When I first arrived in Princeton in 1978, I discovered that I was the only one in my entering class who hadn’t already taken graduate-level courses as an undergrad. Worse still, the Math Department, catering to its typical clientele, offered no introductory graduate courses. None at all. Our mandate was to learn—or, for my classmates, review—the basic stuff on our own, and then dive into the research-level courses that the various professors offered.
I was adrift. What should I have been doing? Studying even harder about Noetherian rings, the Radon-Nikodym theorem, etc. etc., all at a level of abstraction that I found neither useful nor interesting. What was my heart into? Learning some concrete geometry and topology, along with some general relativity. You can guess what I spent most of my time doing.
As you might imagine, my qualifying exams did not go well. On my first attempt, they let me off the hook on the basic topics with a humiliating but welcome remark that “you can learn this stuff when you teach it.” But for the advanced topics, they wanted me to try again the next year. They weren’t impressed then either, but they decided that I should start working on a thesis anyhow.

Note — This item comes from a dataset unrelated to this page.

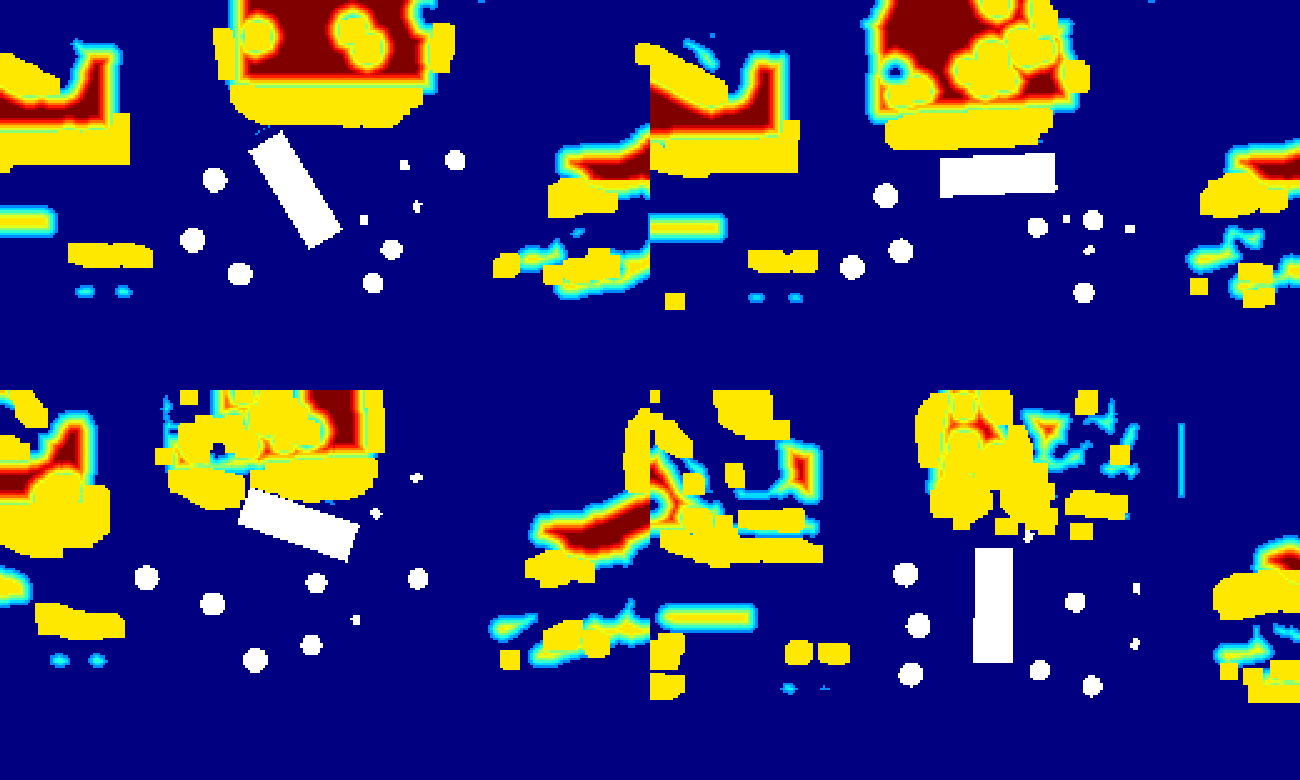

By then, I’d signed on with Bill Thurston as my advisor. I don’t remember what problems I was supposed to be working on, but I made no progress with them. What was my heart into? By that time, my fellow grad students, colored chalk in hand, had introduced me to the beautiful world of low-dimensional topology, and I’d fallen in love with it. I’d also noticed that all books on the subject involved a lot of graduate-level algebra and analysis that really wasn’t needed to understand and appreciate the core concepts of geometric topology. So, I decided to ignore my thesis problems and instead took it upon myself to write the “missing book,” something that would welcome everyone—from high school students on up—into the magic world of multi-connected spaces.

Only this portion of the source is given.